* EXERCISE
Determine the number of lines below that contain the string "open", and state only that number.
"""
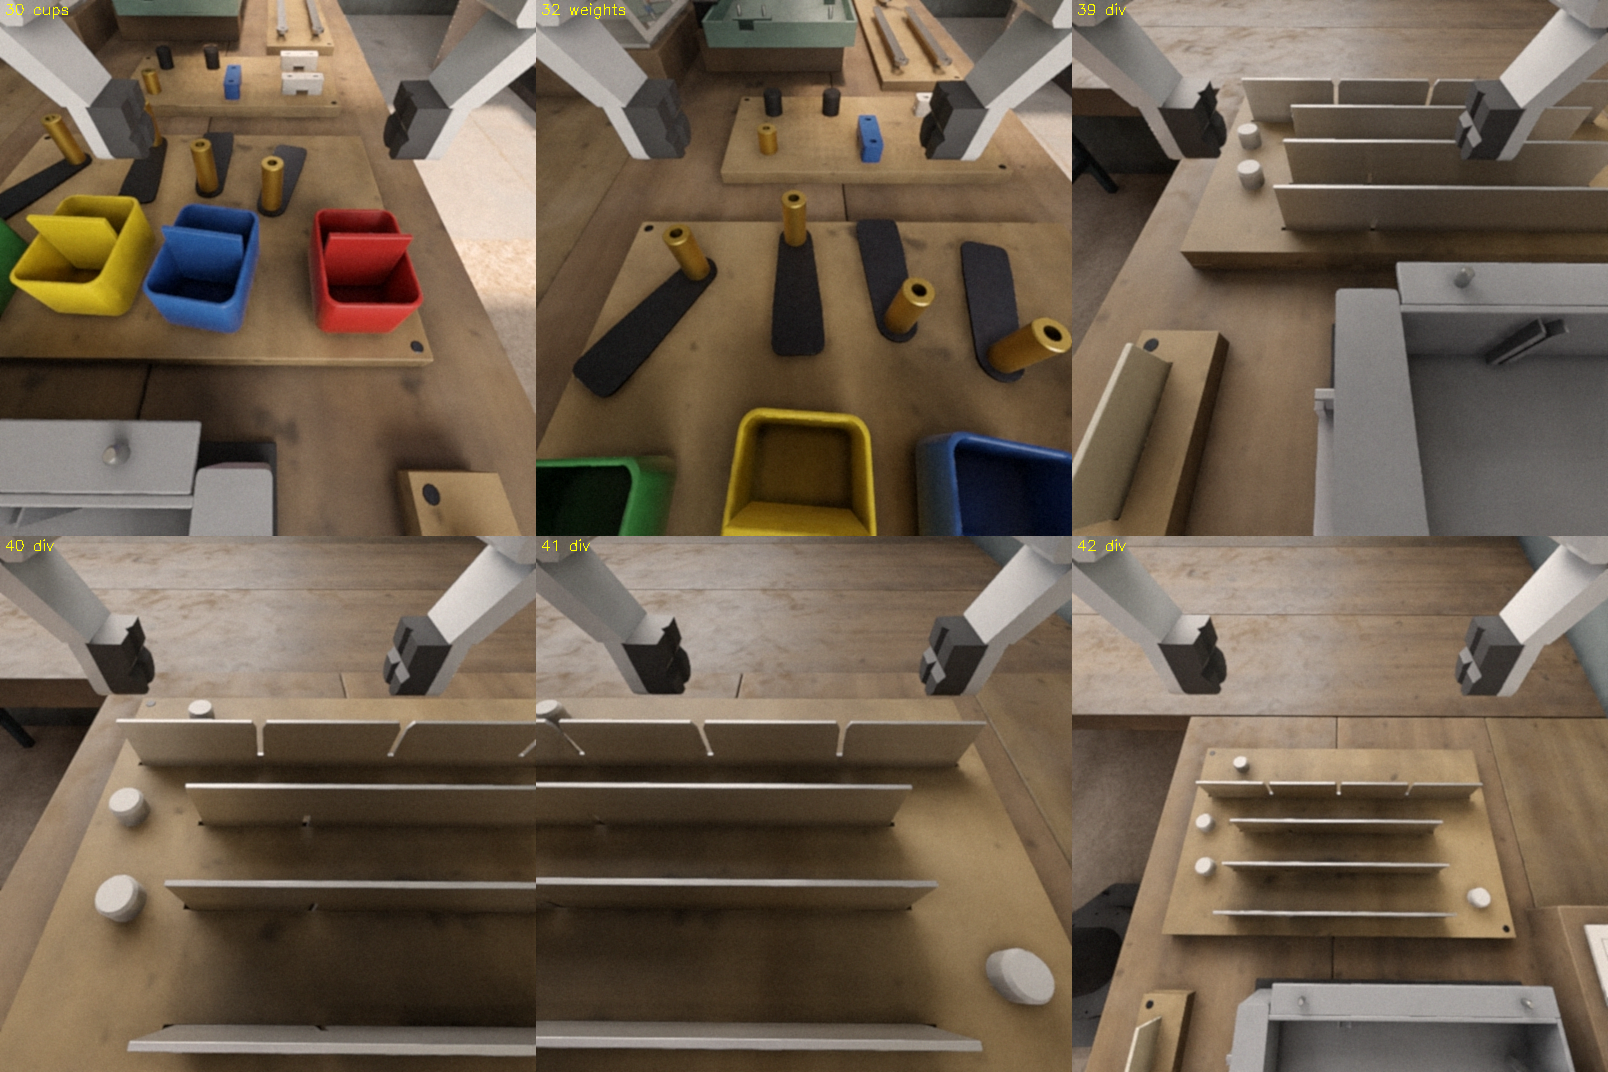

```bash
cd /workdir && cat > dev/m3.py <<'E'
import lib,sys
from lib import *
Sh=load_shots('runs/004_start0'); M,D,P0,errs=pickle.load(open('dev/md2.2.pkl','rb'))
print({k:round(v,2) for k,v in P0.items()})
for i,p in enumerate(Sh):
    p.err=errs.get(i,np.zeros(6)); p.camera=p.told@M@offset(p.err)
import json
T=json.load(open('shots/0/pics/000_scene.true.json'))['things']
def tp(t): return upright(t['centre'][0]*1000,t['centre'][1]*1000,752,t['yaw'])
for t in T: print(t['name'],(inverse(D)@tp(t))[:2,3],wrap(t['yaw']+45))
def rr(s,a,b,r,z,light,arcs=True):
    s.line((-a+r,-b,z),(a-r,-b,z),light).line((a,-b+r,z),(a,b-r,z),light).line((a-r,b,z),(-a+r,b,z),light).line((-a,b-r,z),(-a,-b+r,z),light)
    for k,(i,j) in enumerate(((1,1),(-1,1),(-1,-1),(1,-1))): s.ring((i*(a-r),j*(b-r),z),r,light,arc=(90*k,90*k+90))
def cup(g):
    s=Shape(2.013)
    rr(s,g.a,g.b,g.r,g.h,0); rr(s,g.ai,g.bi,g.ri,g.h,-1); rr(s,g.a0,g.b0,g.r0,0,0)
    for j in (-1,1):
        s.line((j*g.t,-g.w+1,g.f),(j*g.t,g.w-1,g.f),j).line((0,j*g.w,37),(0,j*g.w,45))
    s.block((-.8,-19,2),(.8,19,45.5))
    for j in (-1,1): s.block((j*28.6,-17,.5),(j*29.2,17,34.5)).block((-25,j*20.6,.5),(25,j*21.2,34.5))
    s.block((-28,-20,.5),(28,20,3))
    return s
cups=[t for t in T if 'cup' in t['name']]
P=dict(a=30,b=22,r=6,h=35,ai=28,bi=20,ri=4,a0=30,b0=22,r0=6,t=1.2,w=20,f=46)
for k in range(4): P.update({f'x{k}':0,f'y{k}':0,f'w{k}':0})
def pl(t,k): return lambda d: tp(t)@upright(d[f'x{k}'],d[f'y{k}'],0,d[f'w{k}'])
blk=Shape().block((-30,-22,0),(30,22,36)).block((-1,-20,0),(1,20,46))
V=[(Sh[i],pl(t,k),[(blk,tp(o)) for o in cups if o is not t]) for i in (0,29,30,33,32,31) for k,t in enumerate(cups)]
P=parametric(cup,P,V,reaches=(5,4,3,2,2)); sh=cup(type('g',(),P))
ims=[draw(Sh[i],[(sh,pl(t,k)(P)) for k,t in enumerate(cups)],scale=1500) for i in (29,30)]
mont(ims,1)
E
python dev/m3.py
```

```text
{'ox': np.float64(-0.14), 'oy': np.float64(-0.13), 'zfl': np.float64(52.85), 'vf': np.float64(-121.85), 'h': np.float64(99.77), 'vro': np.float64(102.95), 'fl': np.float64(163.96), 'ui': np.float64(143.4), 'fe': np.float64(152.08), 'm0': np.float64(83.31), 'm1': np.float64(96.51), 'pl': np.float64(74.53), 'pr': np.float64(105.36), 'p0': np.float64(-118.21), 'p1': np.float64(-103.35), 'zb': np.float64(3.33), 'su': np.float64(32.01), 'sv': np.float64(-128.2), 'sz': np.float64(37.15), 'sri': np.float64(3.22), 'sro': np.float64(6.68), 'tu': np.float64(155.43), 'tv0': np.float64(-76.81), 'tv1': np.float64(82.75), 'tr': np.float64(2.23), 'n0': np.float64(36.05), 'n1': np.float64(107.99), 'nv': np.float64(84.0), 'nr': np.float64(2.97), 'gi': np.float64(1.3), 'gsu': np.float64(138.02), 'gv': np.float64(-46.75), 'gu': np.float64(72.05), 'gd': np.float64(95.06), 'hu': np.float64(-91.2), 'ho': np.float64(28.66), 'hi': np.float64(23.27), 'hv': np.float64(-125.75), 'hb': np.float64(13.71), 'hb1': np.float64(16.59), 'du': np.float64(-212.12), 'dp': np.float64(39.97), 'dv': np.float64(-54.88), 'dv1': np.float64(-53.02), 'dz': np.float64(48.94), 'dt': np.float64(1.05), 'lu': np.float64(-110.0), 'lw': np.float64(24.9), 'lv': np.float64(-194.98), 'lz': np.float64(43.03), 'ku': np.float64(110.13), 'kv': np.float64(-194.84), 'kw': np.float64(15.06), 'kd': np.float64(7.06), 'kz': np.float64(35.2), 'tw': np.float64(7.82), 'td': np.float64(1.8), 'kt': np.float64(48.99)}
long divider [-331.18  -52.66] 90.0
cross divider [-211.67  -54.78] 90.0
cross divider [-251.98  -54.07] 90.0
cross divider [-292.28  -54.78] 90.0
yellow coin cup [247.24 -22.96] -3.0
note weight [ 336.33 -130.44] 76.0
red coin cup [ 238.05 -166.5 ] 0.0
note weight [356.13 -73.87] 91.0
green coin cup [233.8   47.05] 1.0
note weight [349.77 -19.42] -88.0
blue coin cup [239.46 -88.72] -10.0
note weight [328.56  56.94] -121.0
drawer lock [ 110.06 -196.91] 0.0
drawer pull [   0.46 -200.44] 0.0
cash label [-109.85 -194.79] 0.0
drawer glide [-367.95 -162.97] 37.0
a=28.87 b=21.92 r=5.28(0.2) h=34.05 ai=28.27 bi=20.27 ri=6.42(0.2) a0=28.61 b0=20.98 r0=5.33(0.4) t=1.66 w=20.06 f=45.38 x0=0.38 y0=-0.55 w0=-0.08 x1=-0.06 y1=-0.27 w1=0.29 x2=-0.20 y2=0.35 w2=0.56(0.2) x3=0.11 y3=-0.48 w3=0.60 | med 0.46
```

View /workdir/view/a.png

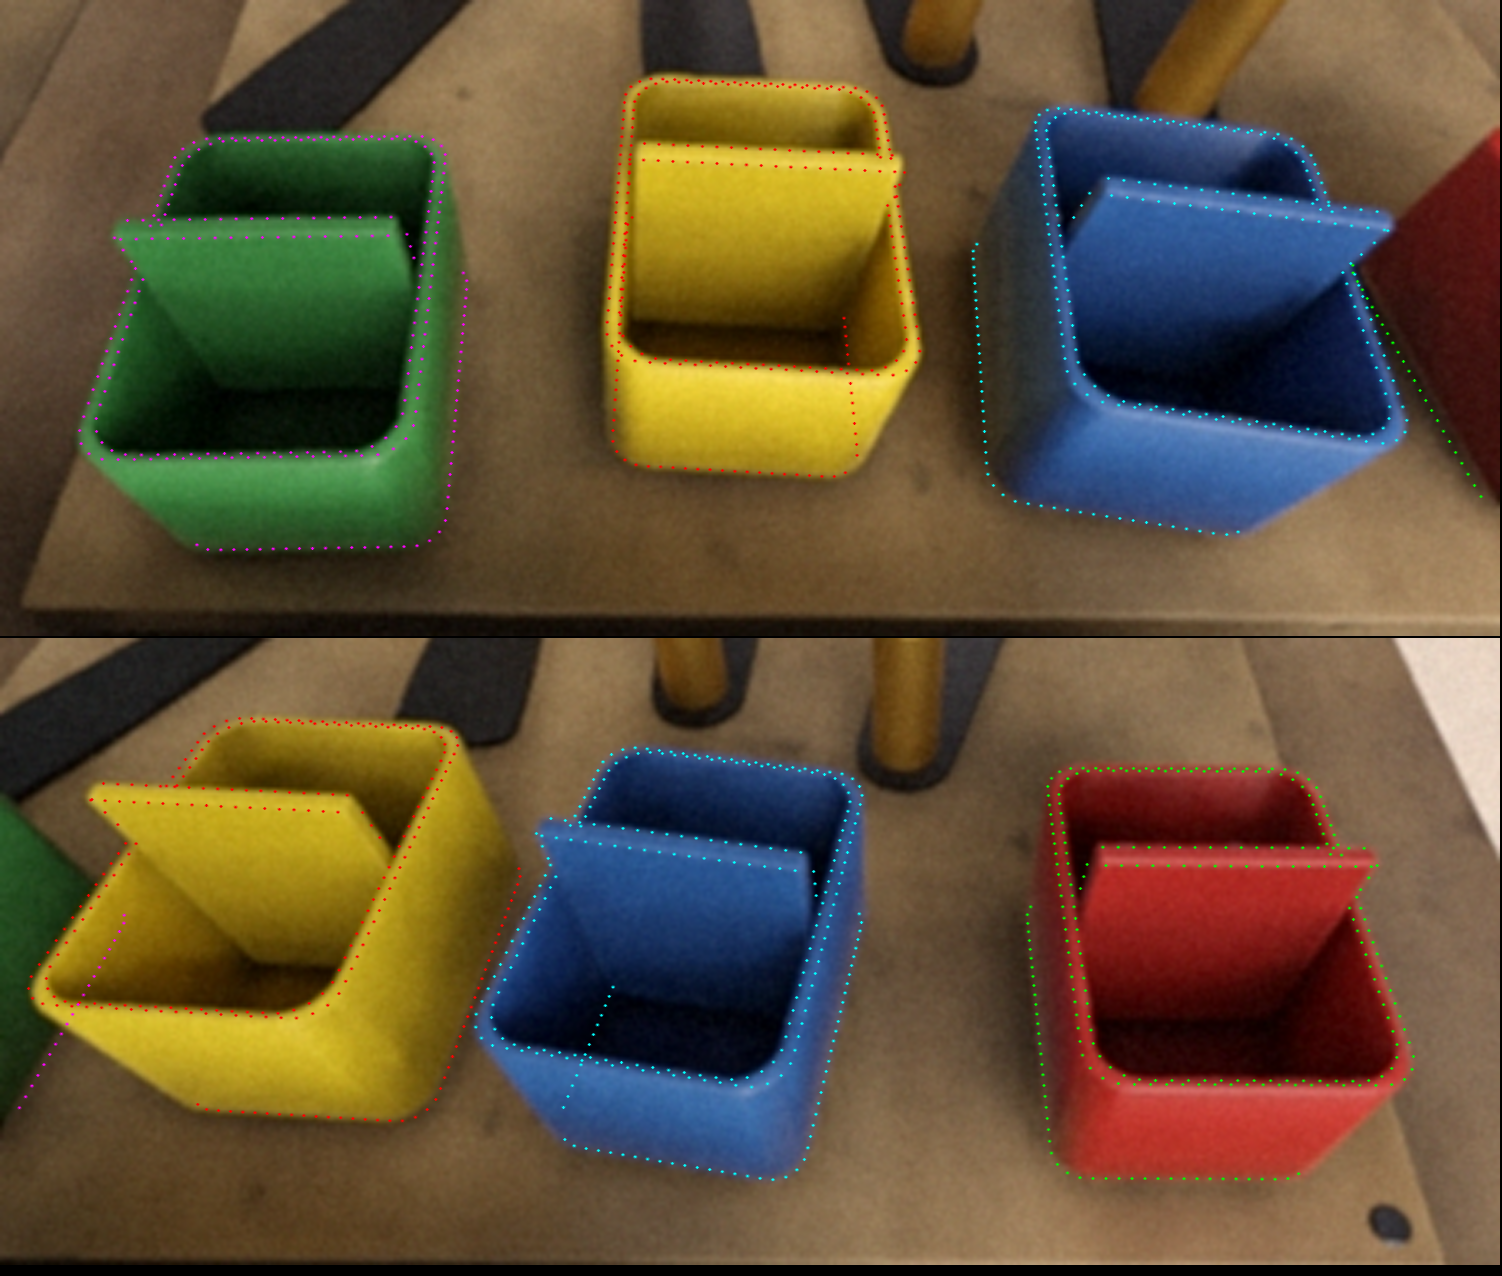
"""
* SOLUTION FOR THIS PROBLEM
2